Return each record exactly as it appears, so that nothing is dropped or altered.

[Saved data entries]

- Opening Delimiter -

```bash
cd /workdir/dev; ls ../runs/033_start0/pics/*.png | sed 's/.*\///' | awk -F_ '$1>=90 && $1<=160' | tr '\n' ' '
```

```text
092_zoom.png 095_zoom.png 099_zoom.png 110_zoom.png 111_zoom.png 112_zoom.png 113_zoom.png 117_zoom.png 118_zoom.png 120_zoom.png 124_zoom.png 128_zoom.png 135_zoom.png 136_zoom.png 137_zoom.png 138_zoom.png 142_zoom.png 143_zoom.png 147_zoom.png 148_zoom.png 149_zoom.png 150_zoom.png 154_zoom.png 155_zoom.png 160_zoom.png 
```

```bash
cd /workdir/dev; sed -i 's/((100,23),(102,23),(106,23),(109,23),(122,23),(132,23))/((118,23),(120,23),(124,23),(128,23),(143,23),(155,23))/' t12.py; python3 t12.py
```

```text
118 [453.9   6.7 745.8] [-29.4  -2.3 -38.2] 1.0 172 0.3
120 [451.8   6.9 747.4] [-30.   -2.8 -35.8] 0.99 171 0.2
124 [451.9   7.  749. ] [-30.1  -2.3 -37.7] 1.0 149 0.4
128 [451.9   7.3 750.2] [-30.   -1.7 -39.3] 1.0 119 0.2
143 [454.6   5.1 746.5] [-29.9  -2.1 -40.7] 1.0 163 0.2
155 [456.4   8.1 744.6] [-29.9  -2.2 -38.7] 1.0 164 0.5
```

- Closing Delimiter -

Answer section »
```bash
cd /workdir/dev; ls ../runs/033_start0/pics/*.png | sed 's/.*\///' | awk -F_ '$1>=90 && $1<=160' | tr '\n' ' '
```

```text
092_zoom.png 095_zoom.png 099_zoom.png 110_zoom.png 111_zoom.png 112_zoom.png 113_zoom.png 117_zoom.png 118_zoom.png 120_zoom.png 124_zoom.png 128_zoom.png 135_zoom.png 136_zoom.png 137_zoom.png 138_zoom.png 142_zoom.png 143_zoom.png 147_zoom.png 148_zoom.png 149_zoom.png 150_zoom.png 154_zoom.png 155_zoom.png 160_zoom.png 
```

```bash
cd /workdir/dev; sed -i 's/((100,23),(102,23),(106,23),(109,23),(122,23),(132,23))/((118,23),(120,23),(124,23),(128,23),(143,23),(155,23))/' t12.py; python3 t12.py
```

```text
118 [453.9   6.7 745.8] [-29.4  -2.3 -38.2] 1.0 172 0.3
120 [451.8   6.9 747.4] [-30.   -2.8 -35.8] 0.99 171 0.2
124 [451.9   7.  749. ] [-30.1  -2.3 -37.7] 1.0 149 0.4
128 [451.9   7.3 750.2] [-30.   -1.7 -39.3] 1.0 119 0.2
143 [454.6   5.1 746.5] [-29.9  -2.1 -40.7] 1.0 163 0.2
155 [456.4   8.1 744.6] [-29.9  -2.2 -38.7] 1.0 164 0.5
```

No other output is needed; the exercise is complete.